Bilim Akademisi Yılın Konferansı’na Mete Atatüre Konuk Oluyor

By Fortune Türkiye

Bilim Akademisi geleneksel Yılın Konferansı etkinliğine bu yıl ünlü fizikçi Mete Atatüre konuk oluyor. Cambridge Üniversitesi Fizik Bölümü Cavendish Laboratuvarı Direktörü Mete Atatüre, Bilim Akademisi Yılın Konferansı 2025’te fiziğin kavramsal zenginliğine odaklanarak modern fiziğin en dinamik alanlarından biri olan yoğun madde fiziğinde “Belirim” (Emergence) olgusunu ele alacak. Atatüre’nin konuşması, karmaşık sistemlerin doğurduğu beklenmedik davranışlardan bilimsel yaratıcılığın rolüne uzanan geniş bir çerçevede, fiziğin bugünkü sınırlarını ve geleceğe dair temel soruları tartışmaya açacak.

Herkes için bilim 

Bugün 236 seçkin üyesiyle toplumda bilimsel düşüncenin yaygınlaşması, bilimin ve bilim insanının itibarının korunması, bilime erişimin demokratikleşmesi için çalışan Bilim Akademisi, üyesi Ayşe Buğra’nın katkılarıyla 2016’dan beri düzenlediği Yılın Konferansı etkinliğiyle dünya standartlarında çalışıp üreten bilim insanlarını bilim severlerle ücretsiz olarak buluşturuyor.

Mete Atatüre 20 Aralık Cumartesi günü İş Sanat Kültür Merkezi’ndeki Bilim Akademisi Yılın Konferansı 2025’te, son yıllarda fizikte adına daha sık rastlanan ‘Belirim’ (Emergence) kavramından söz edecek.

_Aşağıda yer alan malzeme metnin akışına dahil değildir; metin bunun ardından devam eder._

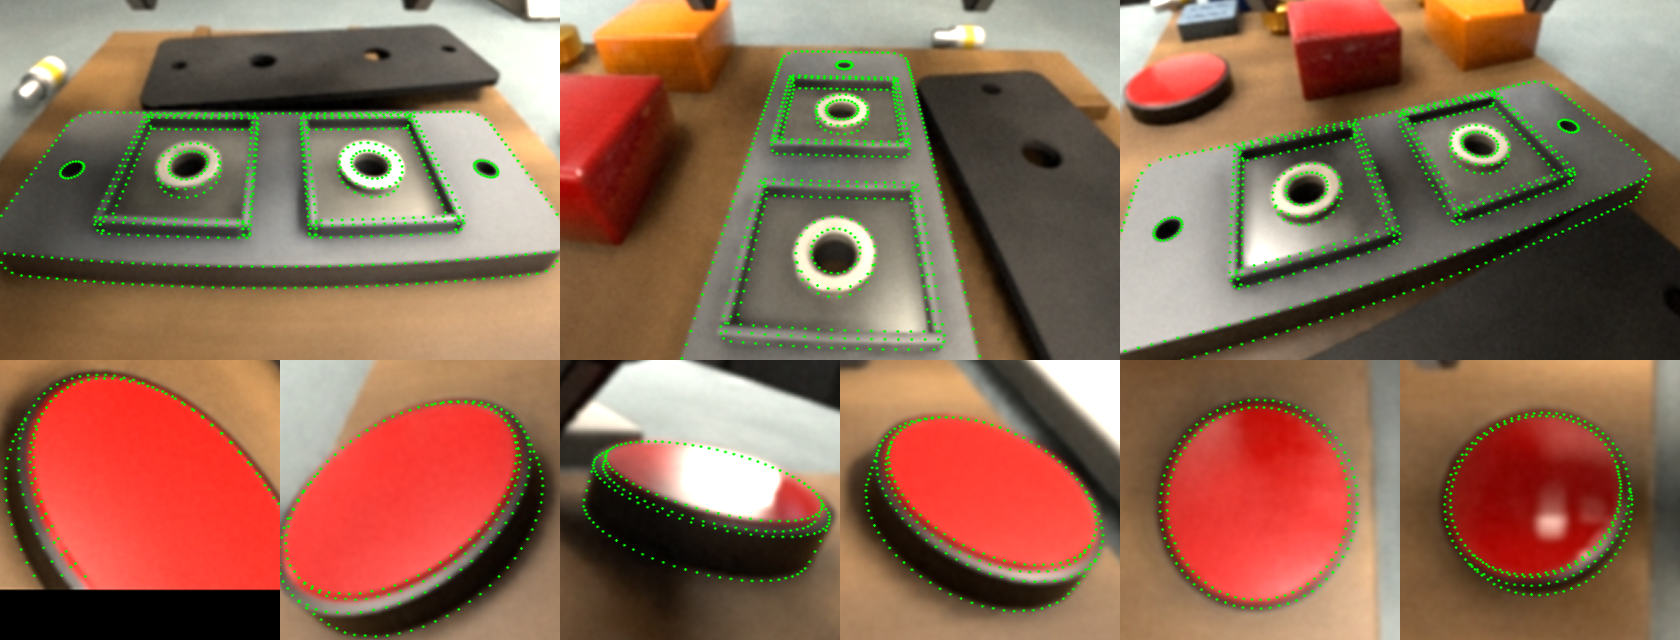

Fiziğin tarihini ‘Evreni anlama yolculuğunda durmaksızın süren bir keşif serüveni’ olarak tanımlayan Mete Atatüre hemen arkasından ekliyor: “Ancak fiziğin ilerlemesini sağlayan, en az keşif kadar güçlü başka bir unsur daha var: Belirim (emergence), yani karmaşıklığın içinden doğan öngörmesi zor yeni davranışlar.”

Belirimin en çarpıcı biçimde ortaya çıktığı alanlardan birinin yoğun madde fiziğinde, hayal gücü ile kuantum fiziğinin iç içe geçtiğini belirten Atatüre, ‘Sıradan görünen malzemelerin olağanüstü yeni kavramlar ve modeller doğurduğunun’ altını çizip bizi heyecan verici bir  yolculuğa davet ediyor: “Yaratıcılığın, doğanın şaşırtıcı çeşitliliğinden esinlenen yoğun madde fiziğinde nasıl yol gösterici olduğunu, karmaşık sistemlerden nasıl bambaşka “yeni gerçeklikler” ortaya çıktığını birlikte keşfedeceğiz ve ve ilginç bir sorunun yanıtını arayacağız: Fizik haritasını bir gün tamamen çıkarabilir miyiz, yoksa bu yolculuk bizi her adımda sürekli genişleyen yeni belirimler ve olasılıklar evrenine mi sürüklüyor?”

Mete Atatüre kimdir?

Bilkent Üniversitesi Fizik Bölümü mezunu Mete Atatüre doktorasını Boston Üniversitesi, Kuantum Görüntüleme Laboratuvarında tamamladı, İsviçre Federal Teknoloji Enstitüsü Kuantum Fotonik Grubunda doktora sonrası araştırmacı olarak çalıştı.

Bilim Akademisi üyesi olan Mete Atatüre halen 30 Nobel ödüllü bilim insanının yolunun geçtiği Cambridge Üniversitesi Fizik Bölümü Cavendish Laboratuvarı’nın 16’ncı direktörü. Aldığı çok sayıda ödül arasında Thomas Young Madalyası ve Ödülü (2020) ile Koç Üniversitesi Rahmi M. Koç Bilim Madalyası (2024) var.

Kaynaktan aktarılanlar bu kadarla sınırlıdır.